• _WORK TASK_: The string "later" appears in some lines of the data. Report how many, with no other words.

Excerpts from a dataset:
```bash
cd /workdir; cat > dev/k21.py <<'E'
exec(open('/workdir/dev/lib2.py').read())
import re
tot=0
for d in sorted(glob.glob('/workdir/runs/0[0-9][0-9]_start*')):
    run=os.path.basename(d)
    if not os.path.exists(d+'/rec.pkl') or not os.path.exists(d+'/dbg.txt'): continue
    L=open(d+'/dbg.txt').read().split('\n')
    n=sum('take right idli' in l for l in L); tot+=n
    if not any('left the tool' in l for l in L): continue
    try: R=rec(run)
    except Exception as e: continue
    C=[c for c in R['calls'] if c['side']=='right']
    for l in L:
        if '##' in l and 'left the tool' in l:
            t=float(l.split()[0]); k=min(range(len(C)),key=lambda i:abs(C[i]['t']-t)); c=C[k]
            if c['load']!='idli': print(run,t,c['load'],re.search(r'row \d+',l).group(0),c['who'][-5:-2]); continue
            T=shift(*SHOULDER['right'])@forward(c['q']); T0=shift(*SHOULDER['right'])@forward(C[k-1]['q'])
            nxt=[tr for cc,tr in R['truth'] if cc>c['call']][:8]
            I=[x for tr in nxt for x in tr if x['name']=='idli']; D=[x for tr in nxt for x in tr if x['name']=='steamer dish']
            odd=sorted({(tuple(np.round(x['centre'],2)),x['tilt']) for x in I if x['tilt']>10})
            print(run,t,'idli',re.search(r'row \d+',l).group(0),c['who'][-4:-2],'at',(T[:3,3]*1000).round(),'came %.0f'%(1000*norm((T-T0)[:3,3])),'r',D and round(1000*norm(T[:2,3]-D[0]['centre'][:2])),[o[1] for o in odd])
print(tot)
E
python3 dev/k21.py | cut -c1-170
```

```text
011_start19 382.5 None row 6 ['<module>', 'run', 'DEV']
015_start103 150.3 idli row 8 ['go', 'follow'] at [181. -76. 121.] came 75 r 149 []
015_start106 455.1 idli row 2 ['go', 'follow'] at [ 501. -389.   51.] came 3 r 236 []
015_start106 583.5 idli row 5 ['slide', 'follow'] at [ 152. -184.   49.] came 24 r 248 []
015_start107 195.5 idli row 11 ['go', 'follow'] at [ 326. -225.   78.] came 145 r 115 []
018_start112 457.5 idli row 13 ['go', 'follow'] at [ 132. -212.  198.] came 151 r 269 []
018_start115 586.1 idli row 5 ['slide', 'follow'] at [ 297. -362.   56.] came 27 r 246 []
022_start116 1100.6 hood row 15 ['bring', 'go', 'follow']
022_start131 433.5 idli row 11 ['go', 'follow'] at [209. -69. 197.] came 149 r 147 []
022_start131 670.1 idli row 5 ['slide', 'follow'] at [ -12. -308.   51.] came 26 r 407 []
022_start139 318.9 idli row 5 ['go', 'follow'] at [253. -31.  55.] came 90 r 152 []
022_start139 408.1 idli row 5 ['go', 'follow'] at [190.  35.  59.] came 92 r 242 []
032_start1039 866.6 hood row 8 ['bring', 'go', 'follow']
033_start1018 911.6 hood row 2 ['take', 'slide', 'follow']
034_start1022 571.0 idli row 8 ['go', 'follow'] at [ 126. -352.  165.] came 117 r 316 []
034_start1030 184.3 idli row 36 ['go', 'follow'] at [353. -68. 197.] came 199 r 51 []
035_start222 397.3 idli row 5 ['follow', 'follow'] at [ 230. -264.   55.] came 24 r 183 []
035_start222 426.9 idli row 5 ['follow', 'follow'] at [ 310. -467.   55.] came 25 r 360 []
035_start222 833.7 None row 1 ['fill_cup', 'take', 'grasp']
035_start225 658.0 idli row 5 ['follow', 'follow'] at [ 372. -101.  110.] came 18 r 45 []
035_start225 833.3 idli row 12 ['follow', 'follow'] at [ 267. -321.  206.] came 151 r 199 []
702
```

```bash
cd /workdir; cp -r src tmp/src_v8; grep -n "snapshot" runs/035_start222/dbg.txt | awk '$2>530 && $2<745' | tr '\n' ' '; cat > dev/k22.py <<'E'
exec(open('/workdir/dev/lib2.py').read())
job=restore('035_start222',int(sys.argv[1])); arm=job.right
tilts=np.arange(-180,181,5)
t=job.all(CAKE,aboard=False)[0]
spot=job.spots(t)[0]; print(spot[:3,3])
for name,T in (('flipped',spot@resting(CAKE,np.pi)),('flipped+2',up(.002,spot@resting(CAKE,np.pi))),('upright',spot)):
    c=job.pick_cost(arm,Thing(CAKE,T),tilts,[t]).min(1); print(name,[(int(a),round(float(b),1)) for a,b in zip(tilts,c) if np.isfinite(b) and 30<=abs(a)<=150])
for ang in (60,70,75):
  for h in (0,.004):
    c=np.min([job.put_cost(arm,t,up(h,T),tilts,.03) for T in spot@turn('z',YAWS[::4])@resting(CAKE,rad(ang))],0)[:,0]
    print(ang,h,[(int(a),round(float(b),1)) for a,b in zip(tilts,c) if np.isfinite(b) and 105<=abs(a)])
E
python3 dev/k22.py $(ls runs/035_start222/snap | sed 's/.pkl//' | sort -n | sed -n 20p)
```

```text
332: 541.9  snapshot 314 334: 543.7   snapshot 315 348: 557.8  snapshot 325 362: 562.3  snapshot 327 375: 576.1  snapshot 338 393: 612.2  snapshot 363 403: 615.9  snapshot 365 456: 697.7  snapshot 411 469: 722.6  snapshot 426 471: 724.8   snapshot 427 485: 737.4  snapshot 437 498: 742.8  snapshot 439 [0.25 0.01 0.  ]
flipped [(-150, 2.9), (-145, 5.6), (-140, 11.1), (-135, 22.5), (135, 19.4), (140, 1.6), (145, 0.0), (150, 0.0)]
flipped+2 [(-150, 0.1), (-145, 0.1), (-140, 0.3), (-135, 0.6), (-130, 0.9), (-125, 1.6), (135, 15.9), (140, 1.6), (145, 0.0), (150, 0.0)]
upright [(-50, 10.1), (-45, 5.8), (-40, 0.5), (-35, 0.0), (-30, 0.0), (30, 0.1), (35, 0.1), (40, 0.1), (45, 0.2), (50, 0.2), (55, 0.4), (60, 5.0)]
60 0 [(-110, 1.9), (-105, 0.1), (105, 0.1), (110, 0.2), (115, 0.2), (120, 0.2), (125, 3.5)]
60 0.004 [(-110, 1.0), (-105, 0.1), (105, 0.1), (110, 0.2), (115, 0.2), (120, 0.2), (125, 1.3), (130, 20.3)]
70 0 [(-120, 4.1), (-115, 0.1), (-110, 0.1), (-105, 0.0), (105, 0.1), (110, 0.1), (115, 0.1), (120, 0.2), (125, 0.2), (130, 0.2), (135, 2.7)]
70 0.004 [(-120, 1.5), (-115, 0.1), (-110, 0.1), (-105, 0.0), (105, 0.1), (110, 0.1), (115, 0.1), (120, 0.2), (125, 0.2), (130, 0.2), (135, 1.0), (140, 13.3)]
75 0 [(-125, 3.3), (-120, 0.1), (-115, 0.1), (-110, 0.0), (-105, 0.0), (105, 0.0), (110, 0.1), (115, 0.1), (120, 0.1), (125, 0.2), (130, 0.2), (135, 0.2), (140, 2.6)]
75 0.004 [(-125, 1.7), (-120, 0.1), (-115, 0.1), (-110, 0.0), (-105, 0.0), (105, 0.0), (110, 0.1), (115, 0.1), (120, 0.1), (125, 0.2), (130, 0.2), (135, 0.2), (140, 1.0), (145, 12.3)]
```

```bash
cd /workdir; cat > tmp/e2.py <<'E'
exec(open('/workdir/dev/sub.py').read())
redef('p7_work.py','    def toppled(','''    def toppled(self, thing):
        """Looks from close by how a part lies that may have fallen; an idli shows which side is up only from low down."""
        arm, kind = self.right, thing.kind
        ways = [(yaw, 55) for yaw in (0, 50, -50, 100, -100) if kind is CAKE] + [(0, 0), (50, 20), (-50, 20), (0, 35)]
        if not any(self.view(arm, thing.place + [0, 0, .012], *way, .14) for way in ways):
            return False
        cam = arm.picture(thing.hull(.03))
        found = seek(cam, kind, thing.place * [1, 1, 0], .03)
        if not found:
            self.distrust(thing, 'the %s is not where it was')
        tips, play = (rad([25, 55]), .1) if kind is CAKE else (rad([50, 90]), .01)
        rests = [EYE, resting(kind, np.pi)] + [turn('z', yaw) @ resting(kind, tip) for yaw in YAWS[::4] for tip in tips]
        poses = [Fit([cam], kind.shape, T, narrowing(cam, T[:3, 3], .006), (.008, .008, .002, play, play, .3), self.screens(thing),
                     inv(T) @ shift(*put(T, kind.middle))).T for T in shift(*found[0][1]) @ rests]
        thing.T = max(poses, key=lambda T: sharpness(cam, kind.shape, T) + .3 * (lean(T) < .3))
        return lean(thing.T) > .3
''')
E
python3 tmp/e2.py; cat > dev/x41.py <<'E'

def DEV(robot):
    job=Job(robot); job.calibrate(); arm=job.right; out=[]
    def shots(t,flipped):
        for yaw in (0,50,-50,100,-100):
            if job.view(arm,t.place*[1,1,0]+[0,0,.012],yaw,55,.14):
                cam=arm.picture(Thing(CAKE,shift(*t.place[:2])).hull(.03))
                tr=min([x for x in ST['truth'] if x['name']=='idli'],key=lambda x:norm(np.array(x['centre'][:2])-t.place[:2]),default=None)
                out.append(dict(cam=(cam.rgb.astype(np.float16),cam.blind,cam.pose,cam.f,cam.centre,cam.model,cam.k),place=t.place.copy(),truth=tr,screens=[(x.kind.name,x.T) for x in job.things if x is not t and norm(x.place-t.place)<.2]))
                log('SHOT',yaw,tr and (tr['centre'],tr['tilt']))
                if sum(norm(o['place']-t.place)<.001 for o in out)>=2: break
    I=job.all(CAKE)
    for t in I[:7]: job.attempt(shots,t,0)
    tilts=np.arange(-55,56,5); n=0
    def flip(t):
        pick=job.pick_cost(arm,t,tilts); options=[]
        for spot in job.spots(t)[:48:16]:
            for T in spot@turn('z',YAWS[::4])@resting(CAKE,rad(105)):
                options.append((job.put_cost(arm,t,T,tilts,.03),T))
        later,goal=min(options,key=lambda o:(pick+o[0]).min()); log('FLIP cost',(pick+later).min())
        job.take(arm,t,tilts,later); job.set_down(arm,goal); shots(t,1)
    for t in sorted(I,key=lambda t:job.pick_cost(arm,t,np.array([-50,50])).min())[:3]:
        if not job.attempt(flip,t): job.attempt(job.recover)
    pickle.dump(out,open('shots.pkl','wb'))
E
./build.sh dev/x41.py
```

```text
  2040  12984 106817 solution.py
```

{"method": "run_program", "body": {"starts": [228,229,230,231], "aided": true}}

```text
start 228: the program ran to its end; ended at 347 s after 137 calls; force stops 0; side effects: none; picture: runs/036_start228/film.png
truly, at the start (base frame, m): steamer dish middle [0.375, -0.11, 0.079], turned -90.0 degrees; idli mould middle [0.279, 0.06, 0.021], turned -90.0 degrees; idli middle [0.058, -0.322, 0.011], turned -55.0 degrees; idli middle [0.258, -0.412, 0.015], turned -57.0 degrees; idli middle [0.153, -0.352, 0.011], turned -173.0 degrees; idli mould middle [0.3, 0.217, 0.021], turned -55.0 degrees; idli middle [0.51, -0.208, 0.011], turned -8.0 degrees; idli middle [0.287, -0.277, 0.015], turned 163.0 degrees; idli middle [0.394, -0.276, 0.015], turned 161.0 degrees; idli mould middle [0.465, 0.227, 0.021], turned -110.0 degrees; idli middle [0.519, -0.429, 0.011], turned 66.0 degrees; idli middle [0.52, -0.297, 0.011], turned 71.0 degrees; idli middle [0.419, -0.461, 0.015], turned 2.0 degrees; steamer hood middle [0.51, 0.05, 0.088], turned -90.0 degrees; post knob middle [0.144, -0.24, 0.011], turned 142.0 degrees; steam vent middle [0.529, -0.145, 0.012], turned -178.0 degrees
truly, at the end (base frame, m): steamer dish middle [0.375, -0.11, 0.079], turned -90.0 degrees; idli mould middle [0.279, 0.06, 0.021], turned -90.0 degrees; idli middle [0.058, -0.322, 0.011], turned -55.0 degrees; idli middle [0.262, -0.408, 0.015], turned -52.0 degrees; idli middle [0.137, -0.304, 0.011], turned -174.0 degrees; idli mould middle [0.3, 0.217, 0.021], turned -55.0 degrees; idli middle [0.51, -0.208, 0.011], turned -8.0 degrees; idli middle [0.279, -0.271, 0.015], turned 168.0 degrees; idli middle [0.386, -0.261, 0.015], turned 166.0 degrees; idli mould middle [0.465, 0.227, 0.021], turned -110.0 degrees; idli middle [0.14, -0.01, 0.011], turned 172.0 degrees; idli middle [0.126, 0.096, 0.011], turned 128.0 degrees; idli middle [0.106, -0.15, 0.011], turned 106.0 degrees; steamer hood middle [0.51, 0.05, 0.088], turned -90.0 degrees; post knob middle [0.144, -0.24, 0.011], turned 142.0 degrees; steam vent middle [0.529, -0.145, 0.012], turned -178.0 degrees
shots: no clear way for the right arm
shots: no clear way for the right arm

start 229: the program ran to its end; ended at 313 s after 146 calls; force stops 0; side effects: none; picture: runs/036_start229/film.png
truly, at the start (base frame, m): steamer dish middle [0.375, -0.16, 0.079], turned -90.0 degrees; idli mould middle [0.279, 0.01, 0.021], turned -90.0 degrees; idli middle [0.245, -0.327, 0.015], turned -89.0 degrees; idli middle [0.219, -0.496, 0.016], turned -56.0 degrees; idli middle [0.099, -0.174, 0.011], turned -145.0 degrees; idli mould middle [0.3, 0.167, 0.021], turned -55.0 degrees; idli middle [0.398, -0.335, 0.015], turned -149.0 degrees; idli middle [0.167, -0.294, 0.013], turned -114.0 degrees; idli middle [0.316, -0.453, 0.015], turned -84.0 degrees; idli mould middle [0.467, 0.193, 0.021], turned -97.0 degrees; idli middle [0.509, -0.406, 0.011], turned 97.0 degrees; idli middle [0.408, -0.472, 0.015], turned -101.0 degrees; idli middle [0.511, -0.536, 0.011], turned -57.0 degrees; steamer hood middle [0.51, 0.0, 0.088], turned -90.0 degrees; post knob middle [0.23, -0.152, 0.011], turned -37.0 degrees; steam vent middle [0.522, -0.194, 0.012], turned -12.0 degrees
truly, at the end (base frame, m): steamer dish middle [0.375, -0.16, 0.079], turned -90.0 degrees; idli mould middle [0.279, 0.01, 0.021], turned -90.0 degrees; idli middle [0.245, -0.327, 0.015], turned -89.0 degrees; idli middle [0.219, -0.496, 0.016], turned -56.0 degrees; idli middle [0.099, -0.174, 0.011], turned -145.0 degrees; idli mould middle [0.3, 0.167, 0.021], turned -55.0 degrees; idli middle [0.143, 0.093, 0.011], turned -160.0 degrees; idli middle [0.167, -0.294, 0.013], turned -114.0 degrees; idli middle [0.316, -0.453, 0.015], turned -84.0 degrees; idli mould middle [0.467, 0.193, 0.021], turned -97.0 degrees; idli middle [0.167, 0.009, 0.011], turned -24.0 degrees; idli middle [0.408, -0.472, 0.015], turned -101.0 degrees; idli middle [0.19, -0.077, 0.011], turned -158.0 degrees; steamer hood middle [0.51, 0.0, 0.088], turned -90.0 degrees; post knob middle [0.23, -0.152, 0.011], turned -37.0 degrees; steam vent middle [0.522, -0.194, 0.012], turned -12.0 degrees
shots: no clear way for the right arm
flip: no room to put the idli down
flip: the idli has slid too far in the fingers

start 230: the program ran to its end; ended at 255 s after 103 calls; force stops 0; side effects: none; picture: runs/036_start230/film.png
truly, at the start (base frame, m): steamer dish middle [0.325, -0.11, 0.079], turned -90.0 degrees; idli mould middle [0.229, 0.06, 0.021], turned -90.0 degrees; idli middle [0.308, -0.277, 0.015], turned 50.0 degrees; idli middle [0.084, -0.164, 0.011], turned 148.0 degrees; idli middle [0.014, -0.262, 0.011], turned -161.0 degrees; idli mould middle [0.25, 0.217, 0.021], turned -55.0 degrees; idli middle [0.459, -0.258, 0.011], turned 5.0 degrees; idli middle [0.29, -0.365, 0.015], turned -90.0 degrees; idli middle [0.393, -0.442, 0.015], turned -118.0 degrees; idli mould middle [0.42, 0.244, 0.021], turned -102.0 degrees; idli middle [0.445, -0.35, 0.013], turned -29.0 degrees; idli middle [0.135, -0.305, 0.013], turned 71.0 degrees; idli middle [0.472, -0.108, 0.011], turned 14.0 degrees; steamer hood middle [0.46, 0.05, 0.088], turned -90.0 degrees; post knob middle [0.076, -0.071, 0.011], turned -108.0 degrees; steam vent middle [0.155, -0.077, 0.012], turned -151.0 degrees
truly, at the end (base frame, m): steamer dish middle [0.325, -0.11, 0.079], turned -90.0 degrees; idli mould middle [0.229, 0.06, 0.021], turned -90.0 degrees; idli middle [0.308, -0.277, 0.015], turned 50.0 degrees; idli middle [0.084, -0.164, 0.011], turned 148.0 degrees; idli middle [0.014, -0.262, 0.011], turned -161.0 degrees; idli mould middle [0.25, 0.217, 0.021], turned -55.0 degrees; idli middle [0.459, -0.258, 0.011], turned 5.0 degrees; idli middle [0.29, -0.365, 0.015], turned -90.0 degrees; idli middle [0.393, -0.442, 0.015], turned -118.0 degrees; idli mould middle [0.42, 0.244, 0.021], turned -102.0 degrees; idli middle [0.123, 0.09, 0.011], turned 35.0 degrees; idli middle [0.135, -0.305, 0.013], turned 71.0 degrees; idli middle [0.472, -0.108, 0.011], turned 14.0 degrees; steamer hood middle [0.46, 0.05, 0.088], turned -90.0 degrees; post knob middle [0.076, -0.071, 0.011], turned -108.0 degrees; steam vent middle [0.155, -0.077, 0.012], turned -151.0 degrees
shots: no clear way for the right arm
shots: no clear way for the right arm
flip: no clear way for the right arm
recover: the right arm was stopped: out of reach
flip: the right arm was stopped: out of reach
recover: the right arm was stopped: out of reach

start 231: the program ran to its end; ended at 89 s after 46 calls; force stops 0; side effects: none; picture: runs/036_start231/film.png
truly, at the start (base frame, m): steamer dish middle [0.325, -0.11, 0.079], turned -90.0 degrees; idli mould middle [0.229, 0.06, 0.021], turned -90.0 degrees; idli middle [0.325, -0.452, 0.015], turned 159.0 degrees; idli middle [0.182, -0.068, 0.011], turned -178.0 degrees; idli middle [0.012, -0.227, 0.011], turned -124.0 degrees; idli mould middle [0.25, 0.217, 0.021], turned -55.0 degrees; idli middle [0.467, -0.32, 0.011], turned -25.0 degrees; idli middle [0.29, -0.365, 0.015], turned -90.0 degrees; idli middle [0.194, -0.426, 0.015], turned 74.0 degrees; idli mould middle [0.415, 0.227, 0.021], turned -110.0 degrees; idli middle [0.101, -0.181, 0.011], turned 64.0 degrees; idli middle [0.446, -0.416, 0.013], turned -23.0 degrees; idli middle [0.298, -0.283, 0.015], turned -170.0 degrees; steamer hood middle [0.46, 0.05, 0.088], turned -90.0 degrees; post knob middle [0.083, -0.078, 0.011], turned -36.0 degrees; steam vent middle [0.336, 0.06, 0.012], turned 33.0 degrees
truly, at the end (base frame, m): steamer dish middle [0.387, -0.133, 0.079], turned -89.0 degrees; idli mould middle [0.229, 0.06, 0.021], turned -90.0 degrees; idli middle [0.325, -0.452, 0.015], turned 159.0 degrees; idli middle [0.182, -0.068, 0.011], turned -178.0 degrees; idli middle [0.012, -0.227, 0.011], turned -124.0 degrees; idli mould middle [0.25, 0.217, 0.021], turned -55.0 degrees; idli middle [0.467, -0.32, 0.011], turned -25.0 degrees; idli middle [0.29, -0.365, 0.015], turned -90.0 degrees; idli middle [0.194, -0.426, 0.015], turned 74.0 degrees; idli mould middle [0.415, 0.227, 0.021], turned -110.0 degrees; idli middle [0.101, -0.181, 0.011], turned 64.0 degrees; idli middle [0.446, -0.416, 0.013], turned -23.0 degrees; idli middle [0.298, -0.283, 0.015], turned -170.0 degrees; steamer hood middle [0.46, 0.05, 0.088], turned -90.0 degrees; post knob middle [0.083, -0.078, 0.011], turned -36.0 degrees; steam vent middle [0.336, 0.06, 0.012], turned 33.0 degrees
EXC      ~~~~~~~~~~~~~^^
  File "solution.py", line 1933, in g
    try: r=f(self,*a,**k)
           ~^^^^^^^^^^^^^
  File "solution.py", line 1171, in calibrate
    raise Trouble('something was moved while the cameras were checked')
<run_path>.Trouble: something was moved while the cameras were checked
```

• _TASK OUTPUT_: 2